Повисло молчание, которое должно было разразиться бурей. Валентина пыталась удержать слова во рту, хотя и понимала, что сопротивляться желаниям Дору бесполезно. И вот ее неестественно тонкий голос пропищал:
— В следующий раз я съем все четыре за воротами замка.
Она зажмурилась, словно от вспышки молнии, а когда открыла глаза, то стул, на котором еще секунду назад восседал граф, был пуст. Дору же довольный откинулся на спинку своего стула и принялся стучать по столу столовыми приборами, словно барабанными палочками. Тогда Валентина с тяжелым вздохом положила на хлеб кусок мяса прямо так, целиком, и откусила чуть ли не половину бутерброда за раз. Дору улыбался, глядя на то, как ее зубы мужественно ведут сражение с приготовленной горбуном едой. После победного вздоха Валентина сказала:
— За эти две недели я умяла годовую норму сладкого и наконец-то поняла, как вкусны хлеб и вода. Может, пункт сладкого мы вычеркнем из сценария? Я действительно больше не в состоянии его есть.
— Да ты что! — Дору аккуратно сложил нож и вилку на салфетку треугольником, вместо креста. — Пока в списке раздражителей папочки десерты занимают первое место.
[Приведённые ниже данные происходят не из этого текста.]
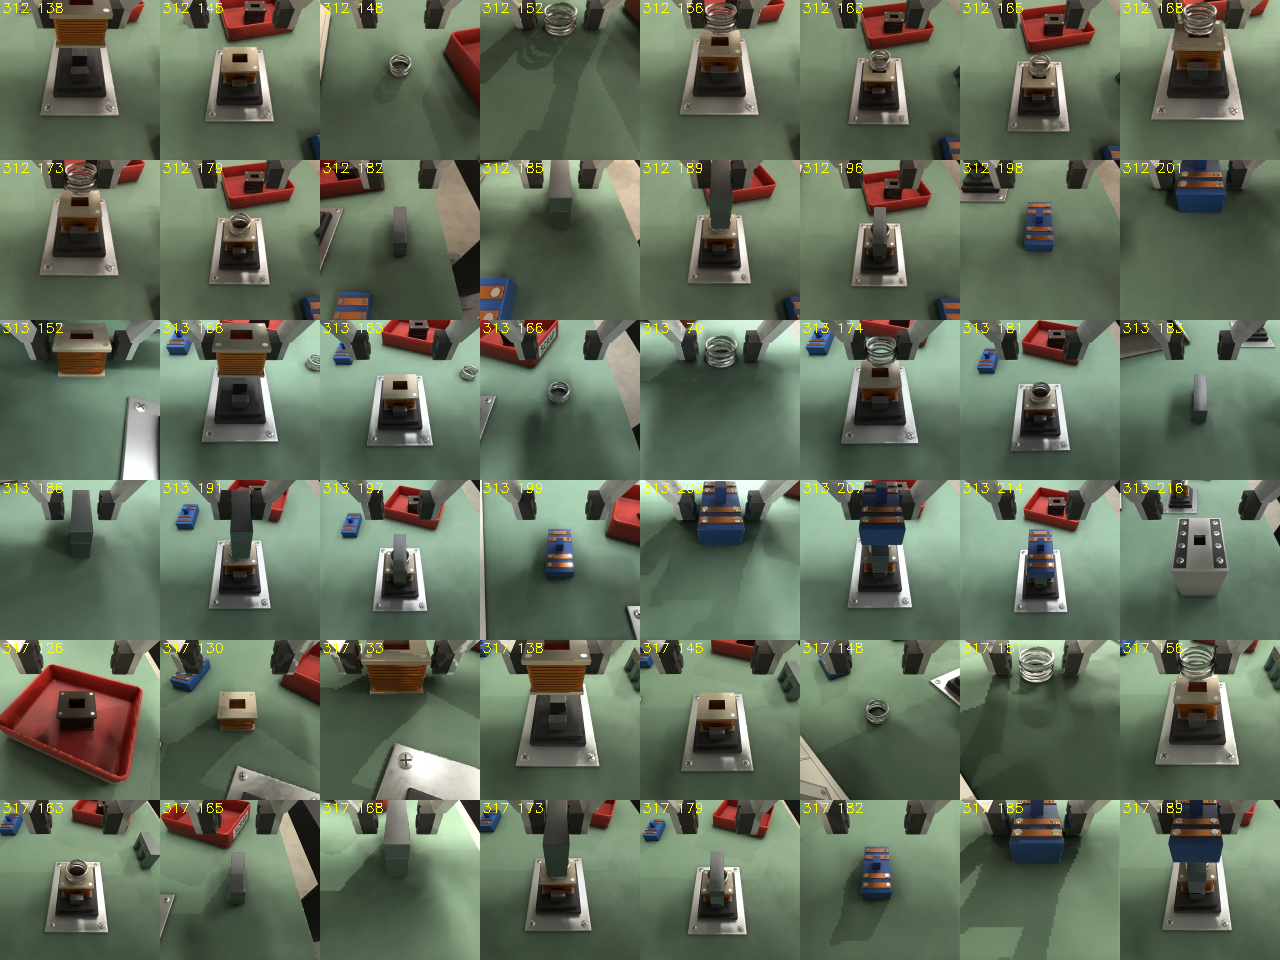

Конечно, если ты все же решила…
— Нет! — завизжала Валентина и тут же прикрыла ладонью рот, чтобы уже прошептать: — У меня останавливается сердце, когда он вот так кидается ко мне.
— Да не кидается он, а просто подходит. Ну пойми, что нам необходимо контролировать себя, чтобы двигаться медленно, как живые люди. Ну, а ты, ты же делаешь все, чтобы отец перестал себя контролировать… Ведь в этом суть нашего спектакля. Пойми же, аскетизм — это его главная шиза, которой он всех решил заразить — даже его закадычный дружок Мойзес Буэно сбежал из замка в бессрочное кругосветное путешествие. А он самый жуткий скряга, которого когда- либо носила земля. Так вот, если отец поймет, что тебя будет невозможно посадить на нашу диету, то он запретит мне жениться. И Эмилю тоже. Я, кстати, намекнул ему, что выбрал смертную, потому что ни одна вампирша не пожелает отказаться от живой человеческой крови. Ну и смертная, выходит, тоже… — хохотнул Дору. — А когда к шоколаду мы приплюсуем твои джинсы…
— Я привезла платья, они в машине, — осторожно перебила его Валентина. — Я уже сказала про них графу.
— Зачем?! — Дору зло сжал губы и дернул за салфетку так сильно, что нож с вилкой перекатились через стол и со звоном ударились о деревянные половицы. — Как ты посмела своевольничать?
Он видел, как от его слов задрожали плечи девушки, и понимал, что она не отодвинула свой стул от стола только из страха усилить его гнев. Напускной. Но она-то об этом не знала…
— Я его боюсь, — тихо сказала Валентина то, что он знал и без всяких ее признаний. — Позволь хоть немного его задобрить…
— Ты что, забыла зачем ты здесь? — Дору прошелся по горячей щеке острым ноготком. — Александр желает, чтобы все его слушались, и он не допустит, чтобы в замке был кто-то, кто перечит ему. Особенно, если этот кто-то — женщина. Пойми же, он должен понять, что его стереотипы о женщинах устарели, и что для его же спокойствия лучше, если рядом с нами не будет жен. Какими еще словами я должен тебе это объяснять? А теперь выпивай-ка свой чай и пойдем танцевать рок- н-ролл до самого утра, или пока лестница не рухнет, или папочка нас с нее не спустит.